Abim hafiften güldü ve omuz silkti.
"Miraç, tanıyorsun ya, hani sana fotoğraf'ını göstermiştim ya o çocuk işte."
Asker beyciğim'in ismini duyar duymaz kuleler yıkıldı benim için ve hiç sormayın bile... Tabikide gideceğim! Hızla yatağımdan kalktım.
"Çabuk hazırlanırım!"
Kendimi çabucak banyoya attım ve güzel bir duş almaya başladım.
💋💋💋
Duştan çıkar çıkmaz saçımı taradım, kurutmadım saçlarım dalgalıydı ve aşırı kabarırdı ama pekte umrumda değildi çünkü ben o halini seviyordum. Üstüme uzun mor bir t-shirt giydim altımda ise bol siyah şort'um vardı. Abim'in yanına gittim çantamı alıp.
"Ben hazırım, hazırsan çıkalım."
Abim üstüne siyah t-shirt altınada siyah eşofman giymişti. Giyiniş tarzına göz devirdim, ben aşk siyah rengi sevmezdim ve sadece zorunda kalmadıkça giymezdim. Abim ise tam tersiydi açık renk pek sevmez ama nefret de etmez dı sadece siyah giyinmeyi severdi, benim odam rengarenk iken abim ın odası benim aksine beyaz ve gri tonlarındaydı.
"Abi, cenazeye gitmiyoruz merak etme."
Dediğim şeye göz devirdi, bana 'ne alakası var' bakışları atmasını görmezden gelerek dolabından beyaz gömlek ve altına ise, benim direkli abimden çalıp durduğum bol kot şortu verdim. Rengi bebek mavisi tonlarındaydı ve aşağılara doğru lacivert, uçlarında ise sökükler vardı.

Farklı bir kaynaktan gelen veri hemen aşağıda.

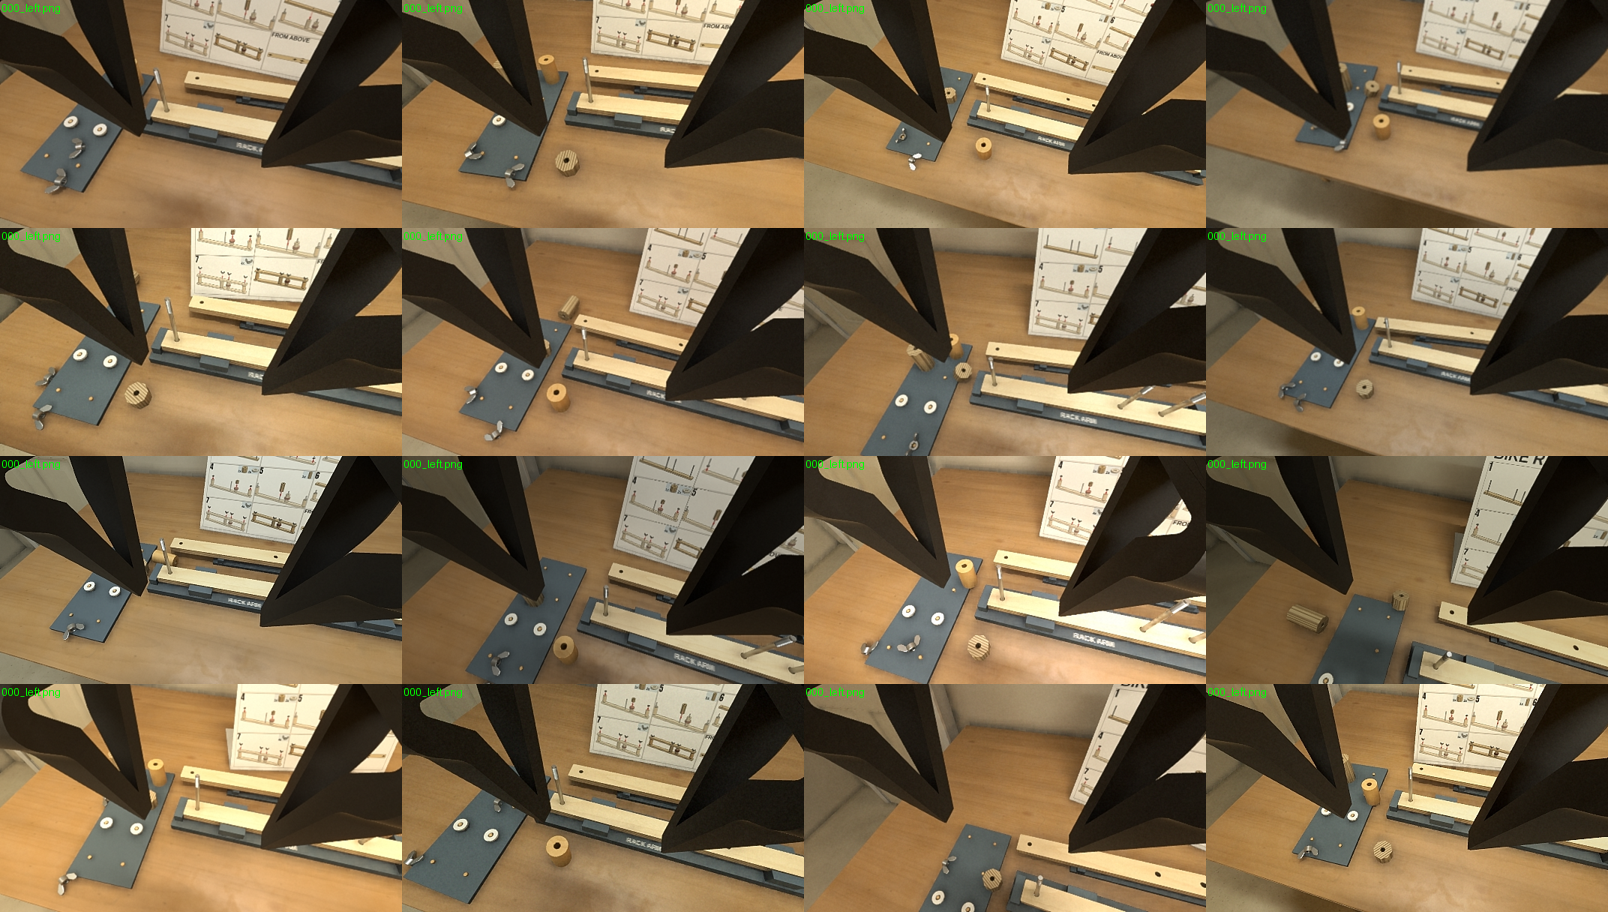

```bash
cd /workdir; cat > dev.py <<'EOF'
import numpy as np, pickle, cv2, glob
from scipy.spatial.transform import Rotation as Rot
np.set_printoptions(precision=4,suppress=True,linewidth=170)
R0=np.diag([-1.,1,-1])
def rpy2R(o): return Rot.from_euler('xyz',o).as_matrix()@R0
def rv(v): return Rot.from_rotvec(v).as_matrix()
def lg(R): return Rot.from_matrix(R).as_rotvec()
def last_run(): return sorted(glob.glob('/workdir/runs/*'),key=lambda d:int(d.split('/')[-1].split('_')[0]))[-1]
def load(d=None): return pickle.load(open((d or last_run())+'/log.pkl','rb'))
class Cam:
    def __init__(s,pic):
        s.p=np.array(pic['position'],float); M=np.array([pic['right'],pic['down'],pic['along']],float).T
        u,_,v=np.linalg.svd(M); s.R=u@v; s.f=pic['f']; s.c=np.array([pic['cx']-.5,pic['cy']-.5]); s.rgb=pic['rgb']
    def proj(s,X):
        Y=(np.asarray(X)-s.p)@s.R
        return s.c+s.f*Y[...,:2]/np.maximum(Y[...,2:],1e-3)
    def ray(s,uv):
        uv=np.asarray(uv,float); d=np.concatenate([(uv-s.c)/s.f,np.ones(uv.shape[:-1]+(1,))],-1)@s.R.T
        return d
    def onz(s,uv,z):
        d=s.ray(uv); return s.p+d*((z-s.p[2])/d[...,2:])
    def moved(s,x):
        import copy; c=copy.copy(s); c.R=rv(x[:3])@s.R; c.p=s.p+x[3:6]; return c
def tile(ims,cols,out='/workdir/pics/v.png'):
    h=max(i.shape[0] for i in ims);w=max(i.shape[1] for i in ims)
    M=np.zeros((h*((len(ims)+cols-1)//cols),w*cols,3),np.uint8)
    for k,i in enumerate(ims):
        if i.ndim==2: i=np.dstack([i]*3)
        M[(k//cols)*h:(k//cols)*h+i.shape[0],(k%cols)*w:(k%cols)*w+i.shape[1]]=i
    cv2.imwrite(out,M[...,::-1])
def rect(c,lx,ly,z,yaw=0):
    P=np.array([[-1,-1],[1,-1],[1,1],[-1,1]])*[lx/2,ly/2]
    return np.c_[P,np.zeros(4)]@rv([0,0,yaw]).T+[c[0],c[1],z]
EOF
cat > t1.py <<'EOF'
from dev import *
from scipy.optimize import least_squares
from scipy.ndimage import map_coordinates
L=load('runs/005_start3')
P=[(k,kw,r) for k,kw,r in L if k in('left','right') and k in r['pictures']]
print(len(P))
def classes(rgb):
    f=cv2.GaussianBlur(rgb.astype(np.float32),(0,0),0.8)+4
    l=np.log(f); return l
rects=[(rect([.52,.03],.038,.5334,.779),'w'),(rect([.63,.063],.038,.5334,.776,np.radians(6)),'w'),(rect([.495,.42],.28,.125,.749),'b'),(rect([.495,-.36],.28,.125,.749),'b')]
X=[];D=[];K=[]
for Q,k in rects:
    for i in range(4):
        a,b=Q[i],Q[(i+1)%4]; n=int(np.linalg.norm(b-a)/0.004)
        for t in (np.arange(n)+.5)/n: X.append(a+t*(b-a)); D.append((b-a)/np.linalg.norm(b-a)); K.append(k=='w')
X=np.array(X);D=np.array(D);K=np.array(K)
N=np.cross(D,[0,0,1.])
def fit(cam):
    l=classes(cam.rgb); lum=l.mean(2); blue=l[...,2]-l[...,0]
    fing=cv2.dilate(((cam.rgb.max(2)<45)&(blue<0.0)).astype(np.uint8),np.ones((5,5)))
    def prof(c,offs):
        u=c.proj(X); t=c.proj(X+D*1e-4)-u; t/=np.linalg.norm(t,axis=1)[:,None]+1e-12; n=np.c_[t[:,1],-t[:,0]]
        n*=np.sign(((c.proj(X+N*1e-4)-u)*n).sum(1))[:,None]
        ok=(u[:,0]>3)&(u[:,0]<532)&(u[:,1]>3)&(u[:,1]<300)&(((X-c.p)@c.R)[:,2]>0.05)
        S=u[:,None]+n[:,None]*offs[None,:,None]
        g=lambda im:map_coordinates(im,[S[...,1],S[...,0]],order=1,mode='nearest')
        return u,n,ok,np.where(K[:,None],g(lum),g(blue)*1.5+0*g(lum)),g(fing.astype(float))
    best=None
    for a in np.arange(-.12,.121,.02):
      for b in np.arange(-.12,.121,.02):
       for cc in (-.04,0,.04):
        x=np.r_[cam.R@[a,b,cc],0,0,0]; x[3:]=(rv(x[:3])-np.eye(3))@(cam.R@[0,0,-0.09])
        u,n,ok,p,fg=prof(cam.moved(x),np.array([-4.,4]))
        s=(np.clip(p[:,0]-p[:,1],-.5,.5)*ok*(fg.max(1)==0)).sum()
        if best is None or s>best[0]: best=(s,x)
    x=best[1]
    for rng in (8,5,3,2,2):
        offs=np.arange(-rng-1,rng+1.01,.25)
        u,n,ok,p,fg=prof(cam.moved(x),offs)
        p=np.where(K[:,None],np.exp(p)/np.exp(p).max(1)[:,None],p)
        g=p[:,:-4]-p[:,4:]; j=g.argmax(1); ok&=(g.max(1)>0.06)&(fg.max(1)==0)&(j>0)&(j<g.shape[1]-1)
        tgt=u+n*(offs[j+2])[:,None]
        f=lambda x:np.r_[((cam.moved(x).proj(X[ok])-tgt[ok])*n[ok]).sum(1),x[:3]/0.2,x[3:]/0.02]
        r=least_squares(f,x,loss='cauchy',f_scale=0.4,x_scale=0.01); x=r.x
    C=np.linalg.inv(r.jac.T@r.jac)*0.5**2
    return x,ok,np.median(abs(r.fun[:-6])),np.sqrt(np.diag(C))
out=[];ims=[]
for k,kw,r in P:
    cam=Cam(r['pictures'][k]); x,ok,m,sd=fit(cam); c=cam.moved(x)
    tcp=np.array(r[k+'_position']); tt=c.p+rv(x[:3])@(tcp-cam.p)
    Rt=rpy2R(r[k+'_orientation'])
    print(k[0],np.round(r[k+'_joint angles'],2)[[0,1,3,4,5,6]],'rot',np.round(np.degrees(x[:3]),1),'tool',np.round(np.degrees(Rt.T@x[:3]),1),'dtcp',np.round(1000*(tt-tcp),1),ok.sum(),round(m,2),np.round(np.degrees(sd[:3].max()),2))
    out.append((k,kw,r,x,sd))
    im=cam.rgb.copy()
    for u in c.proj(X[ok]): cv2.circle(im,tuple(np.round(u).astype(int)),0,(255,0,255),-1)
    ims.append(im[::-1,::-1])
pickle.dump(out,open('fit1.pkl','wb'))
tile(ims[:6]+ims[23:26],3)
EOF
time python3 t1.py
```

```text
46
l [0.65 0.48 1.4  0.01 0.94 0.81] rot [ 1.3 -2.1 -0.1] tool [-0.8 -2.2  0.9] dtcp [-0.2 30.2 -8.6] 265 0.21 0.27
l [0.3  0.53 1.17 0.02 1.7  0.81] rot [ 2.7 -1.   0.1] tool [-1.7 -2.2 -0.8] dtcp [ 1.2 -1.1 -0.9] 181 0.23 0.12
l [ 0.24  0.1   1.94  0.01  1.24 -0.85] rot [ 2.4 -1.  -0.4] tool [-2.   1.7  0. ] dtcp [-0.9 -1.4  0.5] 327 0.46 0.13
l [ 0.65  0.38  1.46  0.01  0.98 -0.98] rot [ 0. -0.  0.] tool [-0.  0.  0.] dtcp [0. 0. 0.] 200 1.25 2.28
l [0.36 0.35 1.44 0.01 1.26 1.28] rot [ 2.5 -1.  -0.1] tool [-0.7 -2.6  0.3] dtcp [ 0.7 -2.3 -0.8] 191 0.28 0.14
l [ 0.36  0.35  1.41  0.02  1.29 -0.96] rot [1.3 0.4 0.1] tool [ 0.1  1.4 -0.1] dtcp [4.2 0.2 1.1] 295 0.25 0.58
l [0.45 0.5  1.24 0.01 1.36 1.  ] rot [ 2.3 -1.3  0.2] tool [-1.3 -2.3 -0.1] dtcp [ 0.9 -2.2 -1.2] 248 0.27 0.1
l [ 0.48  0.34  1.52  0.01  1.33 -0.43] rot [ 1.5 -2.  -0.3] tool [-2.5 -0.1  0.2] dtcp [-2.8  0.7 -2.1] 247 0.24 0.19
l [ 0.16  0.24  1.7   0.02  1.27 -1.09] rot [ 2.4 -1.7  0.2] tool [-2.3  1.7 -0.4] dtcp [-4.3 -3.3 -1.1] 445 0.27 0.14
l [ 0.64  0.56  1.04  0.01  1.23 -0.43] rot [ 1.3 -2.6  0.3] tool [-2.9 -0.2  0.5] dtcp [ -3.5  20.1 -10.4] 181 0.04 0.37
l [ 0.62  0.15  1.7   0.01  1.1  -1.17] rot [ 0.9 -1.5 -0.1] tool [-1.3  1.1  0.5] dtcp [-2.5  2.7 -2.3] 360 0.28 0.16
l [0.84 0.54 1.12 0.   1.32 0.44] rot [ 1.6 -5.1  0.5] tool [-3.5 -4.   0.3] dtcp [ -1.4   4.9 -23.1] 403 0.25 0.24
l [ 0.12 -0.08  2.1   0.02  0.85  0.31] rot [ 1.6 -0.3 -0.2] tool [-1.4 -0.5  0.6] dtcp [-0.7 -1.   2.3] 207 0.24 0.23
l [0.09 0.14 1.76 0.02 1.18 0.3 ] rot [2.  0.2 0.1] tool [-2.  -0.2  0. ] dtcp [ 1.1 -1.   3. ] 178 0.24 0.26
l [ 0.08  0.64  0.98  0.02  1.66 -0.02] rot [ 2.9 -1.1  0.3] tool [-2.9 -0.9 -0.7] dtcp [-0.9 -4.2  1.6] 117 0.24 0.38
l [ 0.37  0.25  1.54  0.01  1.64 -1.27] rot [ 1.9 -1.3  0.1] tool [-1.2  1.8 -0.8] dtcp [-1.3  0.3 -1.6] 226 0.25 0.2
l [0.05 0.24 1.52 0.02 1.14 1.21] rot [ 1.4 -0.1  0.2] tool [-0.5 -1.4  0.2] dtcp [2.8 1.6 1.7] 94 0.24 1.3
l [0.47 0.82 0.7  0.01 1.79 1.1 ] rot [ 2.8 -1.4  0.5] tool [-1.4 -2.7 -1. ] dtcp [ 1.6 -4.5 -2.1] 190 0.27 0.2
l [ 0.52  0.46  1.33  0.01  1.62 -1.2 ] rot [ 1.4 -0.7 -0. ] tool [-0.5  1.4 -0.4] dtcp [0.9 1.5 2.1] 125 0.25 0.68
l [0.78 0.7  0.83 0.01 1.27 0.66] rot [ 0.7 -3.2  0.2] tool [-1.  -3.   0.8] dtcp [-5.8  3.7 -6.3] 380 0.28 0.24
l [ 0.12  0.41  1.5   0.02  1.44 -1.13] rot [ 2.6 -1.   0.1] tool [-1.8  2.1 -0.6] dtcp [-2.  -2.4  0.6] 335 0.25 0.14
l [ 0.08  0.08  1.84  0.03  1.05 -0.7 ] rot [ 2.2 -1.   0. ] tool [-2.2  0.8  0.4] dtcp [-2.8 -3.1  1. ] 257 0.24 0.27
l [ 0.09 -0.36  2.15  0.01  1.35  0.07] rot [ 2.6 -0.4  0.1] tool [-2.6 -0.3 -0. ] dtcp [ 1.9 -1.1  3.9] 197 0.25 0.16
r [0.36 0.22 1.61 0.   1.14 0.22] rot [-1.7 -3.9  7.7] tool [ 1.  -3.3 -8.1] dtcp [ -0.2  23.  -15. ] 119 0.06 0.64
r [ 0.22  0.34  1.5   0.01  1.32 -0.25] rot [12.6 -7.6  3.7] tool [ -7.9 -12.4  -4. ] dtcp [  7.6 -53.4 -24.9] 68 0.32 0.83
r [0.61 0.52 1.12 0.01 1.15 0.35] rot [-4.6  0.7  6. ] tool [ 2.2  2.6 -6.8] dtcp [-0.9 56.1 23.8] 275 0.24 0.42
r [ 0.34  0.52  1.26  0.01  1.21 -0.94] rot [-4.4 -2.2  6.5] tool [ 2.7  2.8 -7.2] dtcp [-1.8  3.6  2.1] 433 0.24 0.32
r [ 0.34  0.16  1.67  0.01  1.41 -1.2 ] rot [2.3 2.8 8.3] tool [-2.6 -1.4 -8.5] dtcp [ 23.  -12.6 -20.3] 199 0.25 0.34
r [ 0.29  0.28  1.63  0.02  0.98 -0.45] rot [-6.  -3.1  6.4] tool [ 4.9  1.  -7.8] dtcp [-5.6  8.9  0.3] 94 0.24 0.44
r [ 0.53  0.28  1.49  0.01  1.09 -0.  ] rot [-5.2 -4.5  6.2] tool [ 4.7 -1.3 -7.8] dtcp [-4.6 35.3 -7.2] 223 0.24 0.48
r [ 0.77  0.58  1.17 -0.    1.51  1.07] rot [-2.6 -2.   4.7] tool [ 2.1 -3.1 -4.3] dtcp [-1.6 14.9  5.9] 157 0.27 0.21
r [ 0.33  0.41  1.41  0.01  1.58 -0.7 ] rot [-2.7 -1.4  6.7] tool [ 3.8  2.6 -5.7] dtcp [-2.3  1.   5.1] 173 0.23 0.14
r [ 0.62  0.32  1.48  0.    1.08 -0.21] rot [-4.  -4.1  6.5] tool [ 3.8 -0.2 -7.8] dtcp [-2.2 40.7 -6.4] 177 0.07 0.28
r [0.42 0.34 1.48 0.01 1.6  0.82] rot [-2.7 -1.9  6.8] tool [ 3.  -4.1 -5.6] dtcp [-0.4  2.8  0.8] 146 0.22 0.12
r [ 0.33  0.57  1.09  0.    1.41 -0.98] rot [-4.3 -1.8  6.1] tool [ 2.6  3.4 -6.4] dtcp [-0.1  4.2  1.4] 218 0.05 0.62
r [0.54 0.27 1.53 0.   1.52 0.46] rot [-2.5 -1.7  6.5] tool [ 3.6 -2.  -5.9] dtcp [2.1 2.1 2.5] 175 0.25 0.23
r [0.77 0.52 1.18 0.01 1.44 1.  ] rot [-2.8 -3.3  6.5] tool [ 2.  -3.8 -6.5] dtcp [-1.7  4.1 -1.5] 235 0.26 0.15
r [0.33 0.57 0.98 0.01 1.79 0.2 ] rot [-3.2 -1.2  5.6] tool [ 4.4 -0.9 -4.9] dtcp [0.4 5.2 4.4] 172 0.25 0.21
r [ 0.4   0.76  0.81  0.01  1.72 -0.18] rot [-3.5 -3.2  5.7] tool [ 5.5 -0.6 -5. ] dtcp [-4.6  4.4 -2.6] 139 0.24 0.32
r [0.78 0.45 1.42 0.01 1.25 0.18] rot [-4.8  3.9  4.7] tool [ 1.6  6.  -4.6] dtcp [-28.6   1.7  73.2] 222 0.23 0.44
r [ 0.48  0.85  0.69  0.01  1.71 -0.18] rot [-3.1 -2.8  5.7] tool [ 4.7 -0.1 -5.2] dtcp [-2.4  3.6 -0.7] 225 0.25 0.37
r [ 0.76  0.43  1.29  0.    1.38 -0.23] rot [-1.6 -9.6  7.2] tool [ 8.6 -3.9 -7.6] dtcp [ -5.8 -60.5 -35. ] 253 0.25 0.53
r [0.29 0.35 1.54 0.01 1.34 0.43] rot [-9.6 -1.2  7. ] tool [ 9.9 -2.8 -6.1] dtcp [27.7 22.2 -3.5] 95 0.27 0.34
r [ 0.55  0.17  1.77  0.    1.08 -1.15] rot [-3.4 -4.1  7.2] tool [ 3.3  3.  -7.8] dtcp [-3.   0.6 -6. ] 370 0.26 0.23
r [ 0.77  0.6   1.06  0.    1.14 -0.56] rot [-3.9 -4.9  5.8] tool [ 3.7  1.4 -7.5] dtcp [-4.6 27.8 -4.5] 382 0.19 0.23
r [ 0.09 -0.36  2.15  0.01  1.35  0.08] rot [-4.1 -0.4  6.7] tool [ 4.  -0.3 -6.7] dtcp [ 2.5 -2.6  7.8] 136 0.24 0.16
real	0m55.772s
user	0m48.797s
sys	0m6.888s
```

"Bak ne güzel kombinledim işte! Dırdır etme de giy şunları."
Odadan çıktım ve abımı bekledim, tabi odadan çıktığında benim yaptığım kombini giymişti-giymese öldürürdüm-sanki kazanmış gibi bir eda ile dudaklarım yukarı kıvrıdı, abim ise gülüp kabarık saçlarımı karıştırdı.
💋💋💋
Evet, sanırım onu görme vaktin sonunda gelip çatmıştı, tabi ben onu tanıyordum ama o beni tanıyor, tanımıyordu. Beni tanıyordu çünkü en yakın arkadaşının kız kardeşiydim, beni tanımıyordu çünkü aslında ona yazan kişi bendim. Karmaşık bir durum du ve emin olun dışardan bakılınca deli gibi durduğuma yemin edebilirdim. Kalbim hızla çarpmaya devam ediyor, ellerim titriyor, beyaz tenim ise her geçen dakika ile al al oluyordu sebebi ise çok belliydi onu görüceğim içindi...
Anlam çıkartamıyorum diye bir şey yoktu benim için, evet ben de her akşam düşündüm. Hoşlantımı, yoksa aşık olmak mıydı... Öyle hemen anlayamazdım elbet ama nedense beynim ona aşık olduğumu söyleyip duruyor ve ben şuan bile aşığım desem bile kafamda binlerce cevaplanamayan soru var. Anlamak zordu, özlellikle de konu aşk olunca, kalp ne isterse o olur.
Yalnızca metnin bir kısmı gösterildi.